In standard fashion, the ethnographer sought out informants (Sylvia being one). He is struck by the diversity of political opinions and religious views. The weapons scientists included atheists, Jews, Catholics, Episcopalians, Presbyterians, Methodists, Lutherans, Unitarians, Baptists, Mormons, Evangelists and even three Buddhists.



Gusterson, H. (1995) 'Becoming a Weapons Scientist' in Technoscientific Imaginaries edited G. E. Marcus, U. Chicago Press Chicago

Gusterson, H. (1998) Nuclear Rites: A Weapons Laboratory at the End of the Cold War. U. California Press, Berkeley, L.A.

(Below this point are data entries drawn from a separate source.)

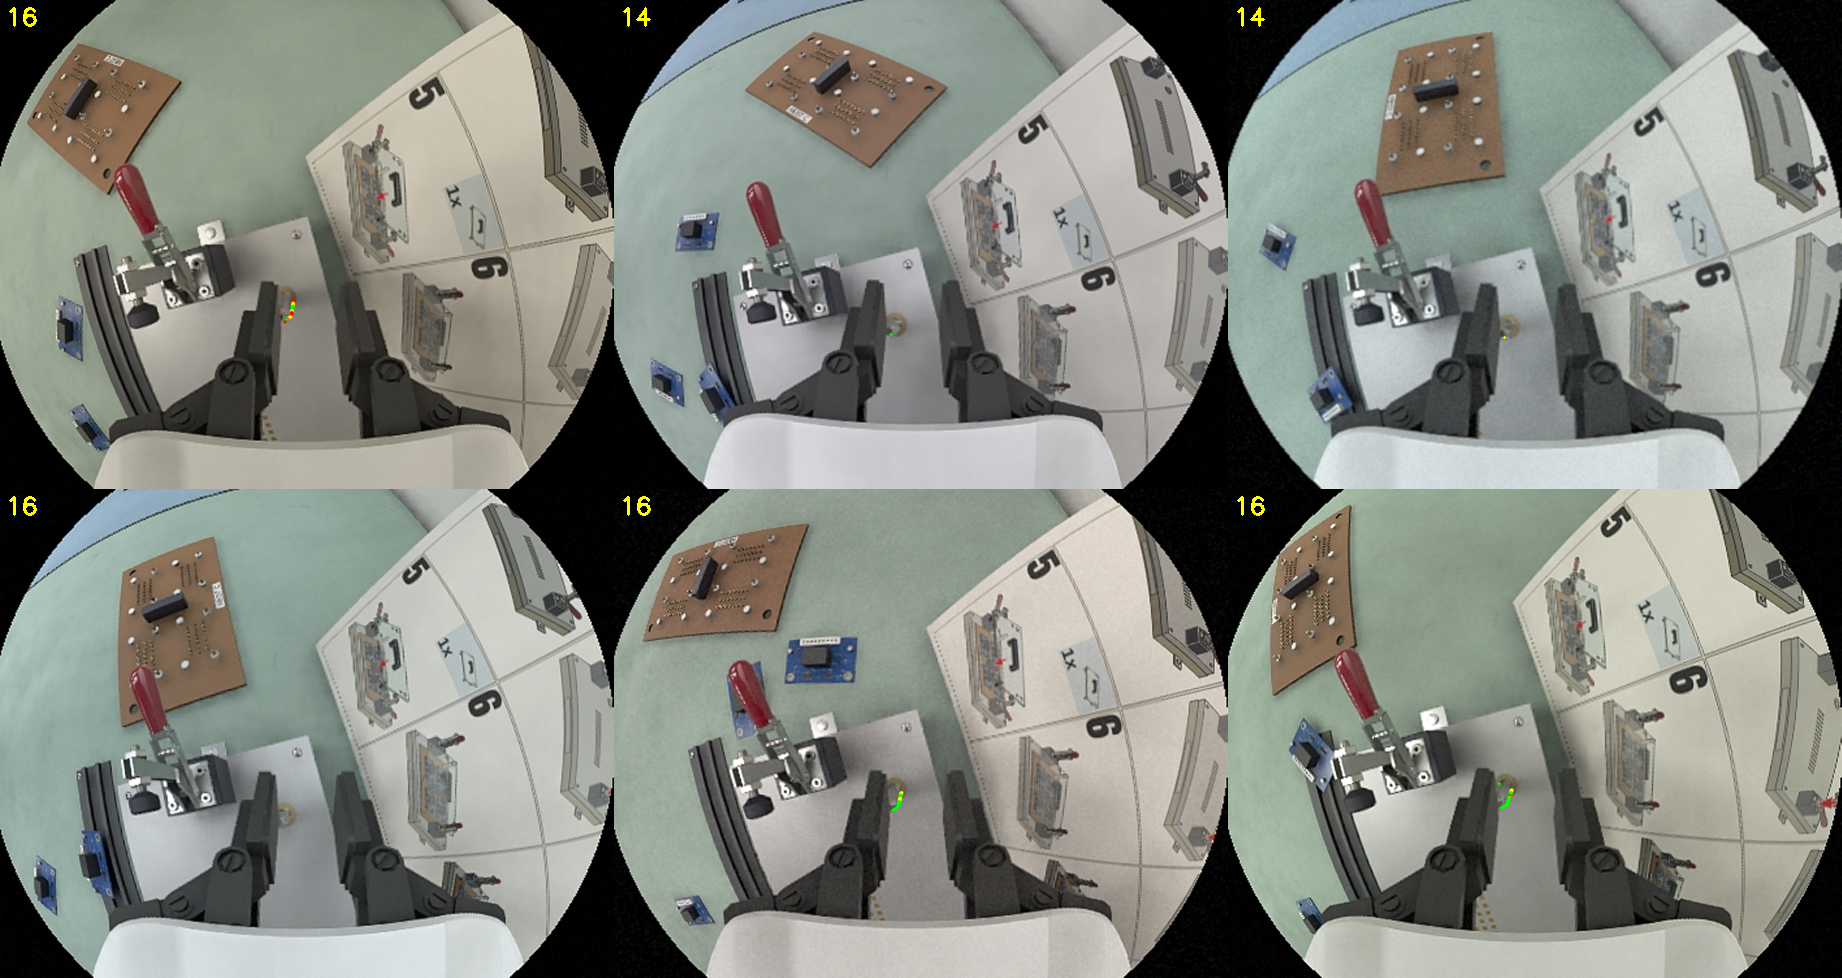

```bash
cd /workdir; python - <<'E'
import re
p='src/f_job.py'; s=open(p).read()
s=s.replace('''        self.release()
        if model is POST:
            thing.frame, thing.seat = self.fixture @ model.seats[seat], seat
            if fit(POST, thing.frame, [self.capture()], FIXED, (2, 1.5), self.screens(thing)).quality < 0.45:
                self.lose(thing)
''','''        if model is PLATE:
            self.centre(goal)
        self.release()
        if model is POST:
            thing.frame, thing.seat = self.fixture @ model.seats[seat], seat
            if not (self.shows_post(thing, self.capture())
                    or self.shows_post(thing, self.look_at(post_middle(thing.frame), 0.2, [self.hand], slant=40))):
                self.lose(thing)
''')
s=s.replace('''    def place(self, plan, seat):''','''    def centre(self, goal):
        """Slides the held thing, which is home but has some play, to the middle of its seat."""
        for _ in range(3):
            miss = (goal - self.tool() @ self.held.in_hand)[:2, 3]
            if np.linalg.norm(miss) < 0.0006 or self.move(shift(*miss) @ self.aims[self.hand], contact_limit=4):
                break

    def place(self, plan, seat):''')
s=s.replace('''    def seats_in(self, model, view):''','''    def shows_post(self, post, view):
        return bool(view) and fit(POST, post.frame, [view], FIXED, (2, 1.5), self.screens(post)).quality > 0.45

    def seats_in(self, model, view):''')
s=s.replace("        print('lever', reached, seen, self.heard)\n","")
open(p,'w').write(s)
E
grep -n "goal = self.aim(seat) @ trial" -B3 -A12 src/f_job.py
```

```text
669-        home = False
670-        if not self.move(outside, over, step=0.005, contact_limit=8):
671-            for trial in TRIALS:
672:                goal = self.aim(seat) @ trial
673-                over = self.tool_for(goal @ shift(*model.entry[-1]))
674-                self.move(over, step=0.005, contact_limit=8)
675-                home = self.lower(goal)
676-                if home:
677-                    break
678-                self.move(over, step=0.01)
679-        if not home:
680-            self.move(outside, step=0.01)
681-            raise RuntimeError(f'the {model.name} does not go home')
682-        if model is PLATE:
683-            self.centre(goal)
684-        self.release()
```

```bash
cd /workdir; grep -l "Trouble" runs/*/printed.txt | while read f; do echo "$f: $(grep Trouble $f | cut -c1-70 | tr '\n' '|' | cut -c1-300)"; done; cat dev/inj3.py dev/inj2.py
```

Many of the students who take my course have their sights set on medical school since they believe that by becoming doctors they would “help” people. This problem forced them to reconsider the meaning of that word. They realised that many scientists may become weapon designers for the same reason. The topics discussed ranged from the profile of weapons scientists, the case for and against nuclear disarmament , the proliferation of nuclear weapons, the creation of the bomb and the effects of nuclear explosions.